Arresto Messina Denaro, Martelli: “Sono passati 30 anni”

Arresto Messina Denaro, Martelli: “Sono passati 30 anni”

L’ex Ministro, dopo l’arresto di Messina Denaro, rivela i suoi interrogativi sull’efficacia del sistema di sicurezza in Italia.

L’Italia trionfa la cattura di Matteo Messina Denaro, il boss mafioso di Cosa Nostra latitante per ben 30 anni che questa mattina è stato finalmente arrestato dalla squadra Ros dei Carabinieri. Del boss non si avevano più notizie dal lontano 1993, finché non è stato tradito dalle telecamere che hanno registrato i suoi spostamenti.

Arresto

“Sono passati 30 anni”

Dopo Salvatore Borsellino, il fratello di Paolo ucciso da Cosa nostra nella strage di via D’Amelio, si avverte l’insoddisfazione anche da parte dell’ex Ministro della Giustizia, scrittore e direttore dell’Avanti!, Claudio Martelli, per quanto riguarda l’arresto di stamattina di Messina Denaro.
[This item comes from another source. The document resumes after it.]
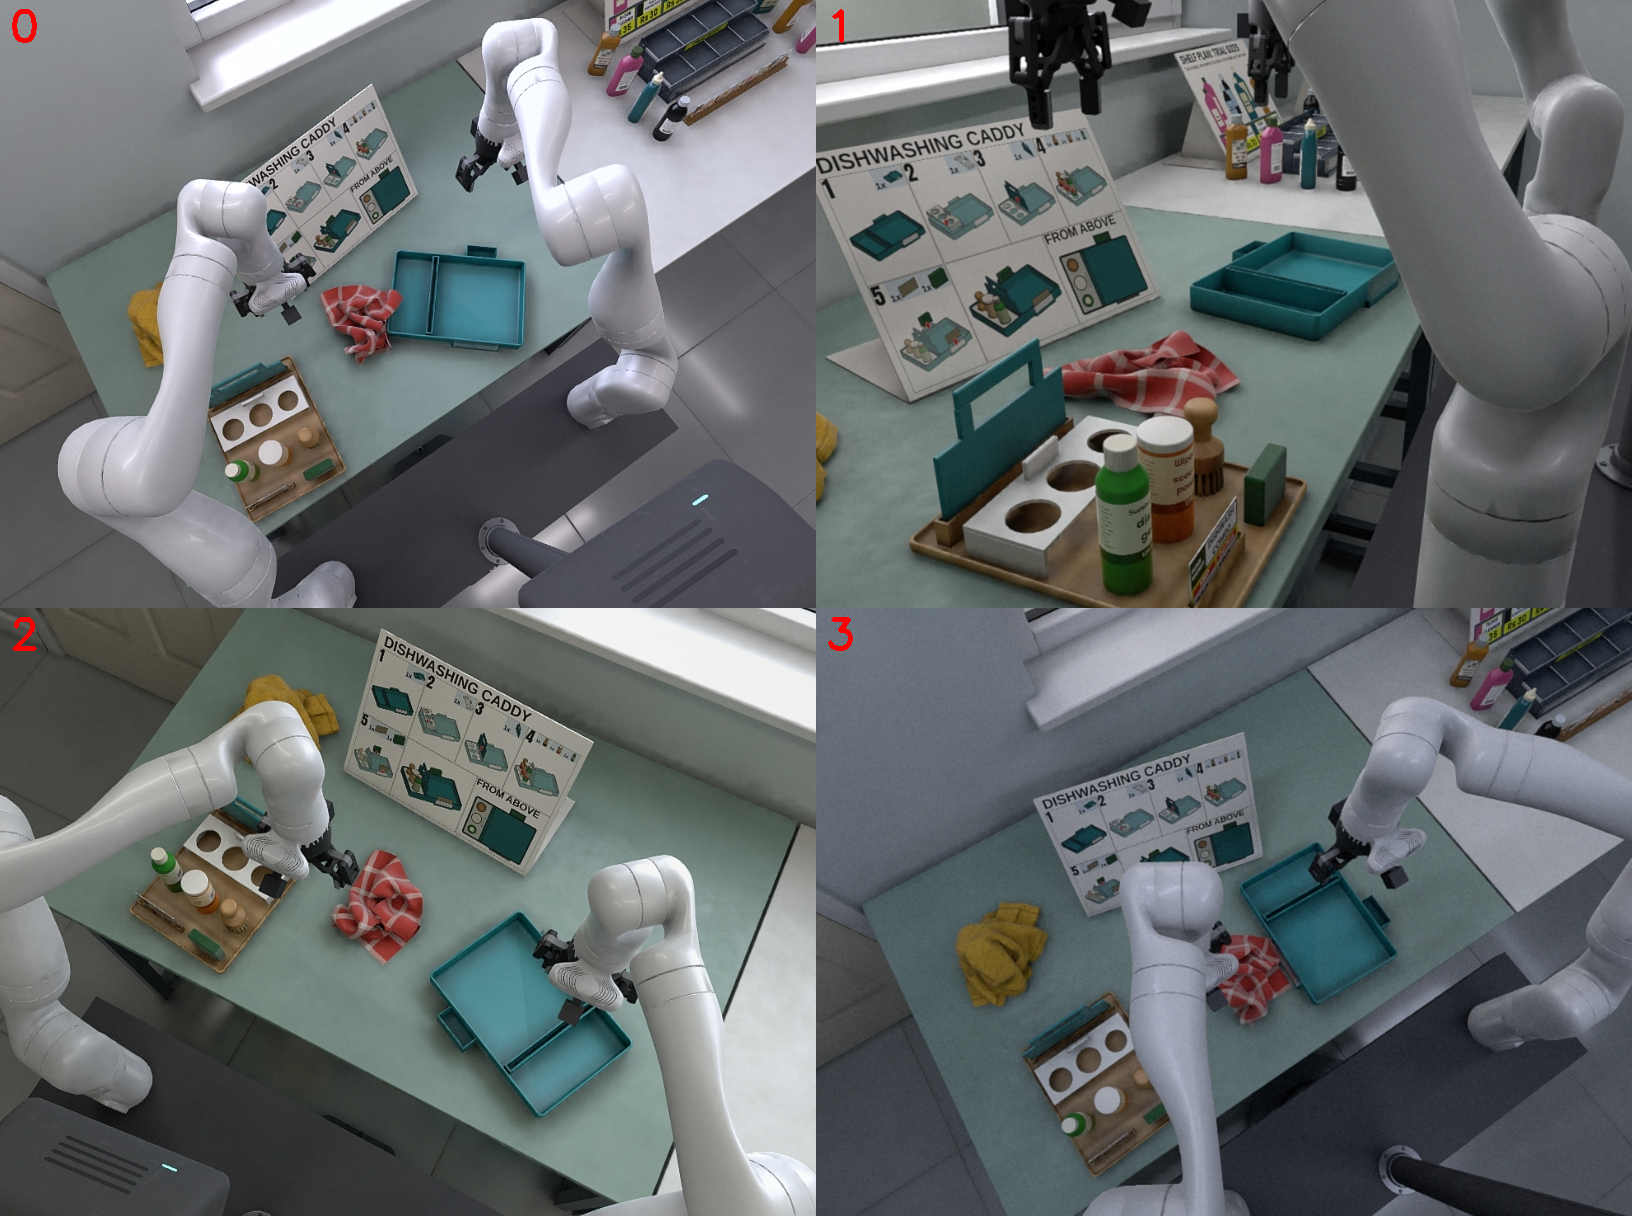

“Devo dire che, dopo 30 anni di latitanza, non sento una grande emozione. Comprendo l’entusiasmo dei Ros che hanno effettuato l’arresto e mi congratulo con loro, ma sono passati 30 anni”, dichiara Martelli durante un’intervista a Rainews.it.

Dopo la latitanza trentennale di Totò Riina, anche quella del boss di Cosa nostra viene fermata solo dopo 30 anni. Latitanze trascorse “nella città dove vivono”, tuona l’ex Ministro. “Evidentemente, c’è ancora la possibilità di nascondersi per tanto tempo. Ecco perchè non ritengo ci sia molto da festeggiare. Rimane il fatto che in Sicilia i capi mafiosi hanno potuto nascondersi per 30 anni. Il dubbio che le maglie nel sistema di sicurezza siano troppo larghe è forte”.

Martelli e il clan di Brancaccio

Nel 1992, l’allora ministro Martelli, fu nel mirino del gruppo mafioso di Brancaccio di cui faceva parte Messina Denaro. Avvenne una sparatoria sotto la casa affittata da Martelli sulla via Appia, da parte di due persone che spararono vicino all’auto della sua scorta. Accadde all’indomani del decreto per cui furono prorogati in carcere “alcuni boss che dovevano essere scarcerati per decorrenza dei termini di custodia cautelare e che, invece, vennero incarcerati di nuovo”.

I due che iniziarono la sparatoria, due fratelli mafiosi, furono poi arrestati, di cui uno è stato condannato già per omicidio. Poco tempo dopo Giovanni Falcone fu ucciso a Palermo. “Le nuove mafie sono proprio quelle che temeva Falcone. Un sistema criminale concentrato soprattutto sul traffico di dati, diversa. Quelle che si chiamano le cyber mafie si concentrano sul furto di dati, una delle attività criminali più specialistiche e importanti perché lì c’è il maggiore guadagno. Immagini quanto possono ricavare ricattando economicamente le aziende”, afferma Martelli.